Section 27B of Final Rule 192 (subject to satisfaction of specific conditions), provides exceptions for:

  1. risk-mitigating hedging activities;
  2. liquidity commitments; and
  3. bona fide market-making activities.

These exceptions remain focused on distinguishing the characteristics of such activities from speculative trading and aim to avoid disincentivizing current liquidity commitments, market-making and capital management strategies. The risk-mitigating hedging and bona fide market making exceptions, however, will require the establishment and implementation of an internal compliance program that could be costly and burdensome, particularly for those smaller securitization participants who are not subject to the similar compliance program under the Volcker Rules.  Lastly, the risk mitigating hedging activities exception has been modified by Final Rule 192 to permit the issuance of synthetic ABS for hedging purposes, including bank credit risk transfer (“CRT”) transactions. However, the use of synthetic ABS where a securitization participant receives payments based on poor performance of the ABS or its underlying assets, for purposes other than hedging, is generally prohibited. 

Anti-Evasion Provision

If a securitization participant engages in a transaction or a series of related transactions that, although in technical compliance with the exceptions for risk mitigating hedging activities, liquidity commitments and bona fide market-making activities, is part of a plan or scheme to evade the prohibition, that transaction or series of related transactions will be deemed to violate the prohibition. Therefore, according to Final Rule 192, the anti-evasion provision applies only to the exceptions and requires a “plan or scheme” to evade.
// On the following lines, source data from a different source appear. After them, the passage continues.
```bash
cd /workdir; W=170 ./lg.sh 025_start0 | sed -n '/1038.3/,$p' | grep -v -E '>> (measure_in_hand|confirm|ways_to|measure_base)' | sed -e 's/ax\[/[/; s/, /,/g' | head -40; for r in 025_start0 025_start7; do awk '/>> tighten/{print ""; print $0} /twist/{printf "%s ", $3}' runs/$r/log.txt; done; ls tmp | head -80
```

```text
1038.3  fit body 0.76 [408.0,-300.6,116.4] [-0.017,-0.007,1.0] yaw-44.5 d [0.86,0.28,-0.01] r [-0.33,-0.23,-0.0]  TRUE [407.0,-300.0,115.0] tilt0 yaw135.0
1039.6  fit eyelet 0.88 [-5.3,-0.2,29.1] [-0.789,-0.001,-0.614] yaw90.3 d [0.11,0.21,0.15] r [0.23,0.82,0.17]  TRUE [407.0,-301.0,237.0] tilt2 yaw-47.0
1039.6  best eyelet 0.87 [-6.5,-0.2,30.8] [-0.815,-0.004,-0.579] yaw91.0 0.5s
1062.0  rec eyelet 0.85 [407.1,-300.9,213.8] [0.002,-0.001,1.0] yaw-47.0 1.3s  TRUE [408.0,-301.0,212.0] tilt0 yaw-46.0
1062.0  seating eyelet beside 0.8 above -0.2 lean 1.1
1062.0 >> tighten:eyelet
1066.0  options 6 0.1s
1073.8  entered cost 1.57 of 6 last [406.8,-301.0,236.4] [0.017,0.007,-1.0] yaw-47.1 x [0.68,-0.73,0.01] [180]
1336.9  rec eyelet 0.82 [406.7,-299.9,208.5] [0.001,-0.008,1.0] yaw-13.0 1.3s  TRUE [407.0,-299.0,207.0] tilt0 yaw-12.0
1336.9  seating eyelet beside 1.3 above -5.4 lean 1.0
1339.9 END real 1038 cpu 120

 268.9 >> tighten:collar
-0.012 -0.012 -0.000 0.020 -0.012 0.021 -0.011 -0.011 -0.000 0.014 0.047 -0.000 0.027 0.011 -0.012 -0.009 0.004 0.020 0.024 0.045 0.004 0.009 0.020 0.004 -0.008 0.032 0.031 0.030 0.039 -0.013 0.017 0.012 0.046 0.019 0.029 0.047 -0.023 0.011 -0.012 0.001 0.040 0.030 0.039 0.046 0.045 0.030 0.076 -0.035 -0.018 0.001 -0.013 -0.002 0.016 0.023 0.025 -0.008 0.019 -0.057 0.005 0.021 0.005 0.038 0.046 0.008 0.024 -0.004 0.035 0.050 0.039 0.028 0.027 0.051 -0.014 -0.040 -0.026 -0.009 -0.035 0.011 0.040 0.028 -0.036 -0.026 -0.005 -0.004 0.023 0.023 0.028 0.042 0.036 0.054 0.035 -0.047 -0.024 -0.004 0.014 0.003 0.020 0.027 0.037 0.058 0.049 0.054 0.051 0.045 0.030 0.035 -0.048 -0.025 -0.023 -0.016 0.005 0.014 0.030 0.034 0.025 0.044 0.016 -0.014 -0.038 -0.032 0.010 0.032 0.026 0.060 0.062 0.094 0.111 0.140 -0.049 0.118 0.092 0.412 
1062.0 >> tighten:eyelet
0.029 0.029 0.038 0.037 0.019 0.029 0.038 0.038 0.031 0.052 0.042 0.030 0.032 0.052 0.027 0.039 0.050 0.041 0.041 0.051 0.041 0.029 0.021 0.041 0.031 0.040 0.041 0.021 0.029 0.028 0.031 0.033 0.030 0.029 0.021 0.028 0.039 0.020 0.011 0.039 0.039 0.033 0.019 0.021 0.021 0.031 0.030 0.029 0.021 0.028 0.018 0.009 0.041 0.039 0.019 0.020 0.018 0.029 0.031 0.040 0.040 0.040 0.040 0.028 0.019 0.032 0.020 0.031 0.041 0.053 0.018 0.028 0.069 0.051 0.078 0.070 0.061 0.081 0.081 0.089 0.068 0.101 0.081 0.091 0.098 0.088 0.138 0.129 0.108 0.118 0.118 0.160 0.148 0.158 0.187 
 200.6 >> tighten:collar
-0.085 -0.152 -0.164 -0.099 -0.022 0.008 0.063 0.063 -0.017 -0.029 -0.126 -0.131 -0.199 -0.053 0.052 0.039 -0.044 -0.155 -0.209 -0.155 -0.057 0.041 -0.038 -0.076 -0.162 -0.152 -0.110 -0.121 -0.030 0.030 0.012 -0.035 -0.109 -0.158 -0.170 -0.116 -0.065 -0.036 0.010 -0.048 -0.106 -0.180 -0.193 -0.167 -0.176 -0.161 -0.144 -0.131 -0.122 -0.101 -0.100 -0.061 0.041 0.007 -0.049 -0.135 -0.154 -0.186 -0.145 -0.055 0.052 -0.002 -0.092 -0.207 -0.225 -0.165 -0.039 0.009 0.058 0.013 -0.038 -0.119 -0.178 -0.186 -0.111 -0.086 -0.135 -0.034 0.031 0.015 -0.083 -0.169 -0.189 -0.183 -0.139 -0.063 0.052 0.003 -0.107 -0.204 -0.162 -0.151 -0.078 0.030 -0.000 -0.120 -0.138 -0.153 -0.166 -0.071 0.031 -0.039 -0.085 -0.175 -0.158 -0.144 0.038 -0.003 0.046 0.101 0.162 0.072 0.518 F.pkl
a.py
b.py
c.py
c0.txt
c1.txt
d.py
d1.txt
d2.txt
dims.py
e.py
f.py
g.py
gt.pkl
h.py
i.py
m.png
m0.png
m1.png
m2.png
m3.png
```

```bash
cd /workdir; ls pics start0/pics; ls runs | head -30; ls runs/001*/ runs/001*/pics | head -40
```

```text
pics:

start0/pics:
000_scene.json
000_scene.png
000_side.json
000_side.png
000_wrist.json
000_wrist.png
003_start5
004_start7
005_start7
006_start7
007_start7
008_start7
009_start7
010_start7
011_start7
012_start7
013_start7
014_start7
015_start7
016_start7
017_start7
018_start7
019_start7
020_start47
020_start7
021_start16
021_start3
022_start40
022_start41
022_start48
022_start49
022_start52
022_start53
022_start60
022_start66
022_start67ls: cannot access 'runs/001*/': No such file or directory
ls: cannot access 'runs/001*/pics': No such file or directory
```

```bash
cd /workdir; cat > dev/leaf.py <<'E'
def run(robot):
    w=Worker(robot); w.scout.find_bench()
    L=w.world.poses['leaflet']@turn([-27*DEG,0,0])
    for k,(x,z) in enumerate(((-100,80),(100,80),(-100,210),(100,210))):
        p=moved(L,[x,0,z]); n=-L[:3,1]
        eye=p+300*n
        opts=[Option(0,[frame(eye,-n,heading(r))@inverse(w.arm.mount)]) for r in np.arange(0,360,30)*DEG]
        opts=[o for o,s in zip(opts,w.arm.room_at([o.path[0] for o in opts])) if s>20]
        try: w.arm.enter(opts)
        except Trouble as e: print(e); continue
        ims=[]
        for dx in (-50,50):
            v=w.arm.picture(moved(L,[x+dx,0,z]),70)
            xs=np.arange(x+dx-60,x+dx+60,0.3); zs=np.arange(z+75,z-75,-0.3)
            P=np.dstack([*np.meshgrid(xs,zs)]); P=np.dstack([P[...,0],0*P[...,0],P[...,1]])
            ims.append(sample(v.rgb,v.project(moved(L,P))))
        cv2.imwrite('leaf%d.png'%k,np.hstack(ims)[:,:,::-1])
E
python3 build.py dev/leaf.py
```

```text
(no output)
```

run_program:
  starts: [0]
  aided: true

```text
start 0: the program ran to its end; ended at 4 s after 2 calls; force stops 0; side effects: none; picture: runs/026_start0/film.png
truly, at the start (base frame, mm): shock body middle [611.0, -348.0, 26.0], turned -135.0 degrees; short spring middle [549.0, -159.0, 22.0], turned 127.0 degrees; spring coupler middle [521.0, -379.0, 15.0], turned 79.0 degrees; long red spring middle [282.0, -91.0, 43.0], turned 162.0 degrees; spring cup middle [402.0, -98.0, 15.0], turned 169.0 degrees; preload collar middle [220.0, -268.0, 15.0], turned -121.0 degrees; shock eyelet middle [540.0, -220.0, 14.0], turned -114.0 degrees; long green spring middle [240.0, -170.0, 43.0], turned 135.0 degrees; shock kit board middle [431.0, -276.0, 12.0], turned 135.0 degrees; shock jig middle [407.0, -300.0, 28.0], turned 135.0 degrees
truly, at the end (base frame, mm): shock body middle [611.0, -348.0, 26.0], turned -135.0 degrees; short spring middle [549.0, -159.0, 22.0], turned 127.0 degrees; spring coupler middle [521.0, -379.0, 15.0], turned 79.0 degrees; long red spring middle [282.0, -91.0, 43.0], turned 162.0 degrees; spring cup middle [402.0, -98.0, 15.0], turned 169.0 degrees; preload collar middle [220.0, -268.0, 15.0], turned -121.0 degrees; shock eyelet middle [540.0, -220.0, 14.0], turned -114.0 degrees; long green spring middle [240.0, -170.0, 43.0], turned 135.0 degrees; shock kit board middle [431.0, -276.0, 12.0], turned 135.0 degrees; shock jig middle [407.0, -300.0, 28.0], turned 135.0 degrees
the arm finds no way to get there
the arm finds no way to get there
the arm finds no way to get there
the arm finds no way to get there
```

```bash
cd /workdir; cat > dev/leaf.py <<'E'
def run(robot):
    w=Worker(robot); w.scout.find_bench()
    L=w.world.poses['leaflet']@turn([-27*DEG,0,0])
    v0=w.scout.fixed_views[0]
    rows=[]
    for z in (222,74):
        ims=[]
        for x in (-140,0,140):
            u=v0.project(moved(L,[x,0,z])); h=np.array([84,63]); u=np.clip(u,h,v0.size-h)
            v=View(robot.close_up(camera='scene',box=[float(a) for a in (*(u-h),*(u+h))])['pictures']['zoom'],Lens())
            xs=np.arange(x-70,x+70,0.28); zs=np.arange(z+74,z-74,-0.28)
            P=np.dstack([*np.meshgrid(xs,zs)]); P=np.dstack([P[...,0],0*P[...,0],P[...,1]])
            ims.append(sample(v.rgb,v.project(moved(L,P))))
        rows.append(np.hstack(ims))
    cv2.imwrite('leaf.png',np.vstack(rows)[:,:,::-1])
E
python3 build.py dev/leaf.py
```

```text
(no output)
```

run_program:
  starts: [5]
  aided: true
Safe Harbor for Foreign Transactions

The final rule includes a safe harbor for certain foreign transactions with respect to which (i) the ABS is not issued by a U.S. person2 and (ii) the offer and sale of the ABS is in compliance with Regulation S under the Securities Act3. This “safe harbor” will provide regulatory certainty for securitization participants in connection with securitizations occurring outside the United States and thus may help to reduce certain compliance costs.  It is not expected to have a significant effect on the costs of U.S. securitization participants.

Effective Date

The rule takes effect 60 days after its publication in the Federal Register.

Compliance

Compliance with Final Rule 192 is required with respect to any ABS the first closing of the sale of which occurs 18 months after Final Rule 192’s date of publication in the Federal Register.

  • Participants should consider implementing a compliance program in order to be ready to comply with the final rule.
  • Any securitization participant who seeks to rely on the exception for risk-mitigating hedging activities or bona fide market-making activities will need the additional compliance programs required by those exceptions.

How to prepare for final Rule 192

  1. Review Final Rule 192 with legal counsel and identify the entities that could fall within the definition of “securitization participant”.
  2. Identify the different types of transactions that could be conflicted transactions.
  3. Analyze if one or more exceptions to Final Rule 192 (e.g., hedging, market making, liquidity) can apply to the relevant transaction.
  4. Arrange for compliance policies and prepare training programs to reinforce legal requirements and approved company policies if relying on an exception.
  5. Consider establishing internal processes to review/approve transactions and internal procedures for tracking and assessing ongoing compliance with legal requirements.

  1.  These limitations should be helpful to shield any affiliated entities of a securitization participant. However, such limitations do not apply to any business units or desks within a securitization participant even if there is an information barrier or wall that would prevent any information sharing or coordination between such units or desks.
  2.  The Rule refers to Regulation S for a definition of “U.S. person.” Rule 192(e) (citing Securities Act Rule 902(k), 17 C.F.R. § 230.902).
  3.  Rule 192(e). Regulation S generally provides a safe harbor from the registration of securities under the Securities Act if the offers and sales of the related securities are made to non-U.S. persons in “offshore transactions.”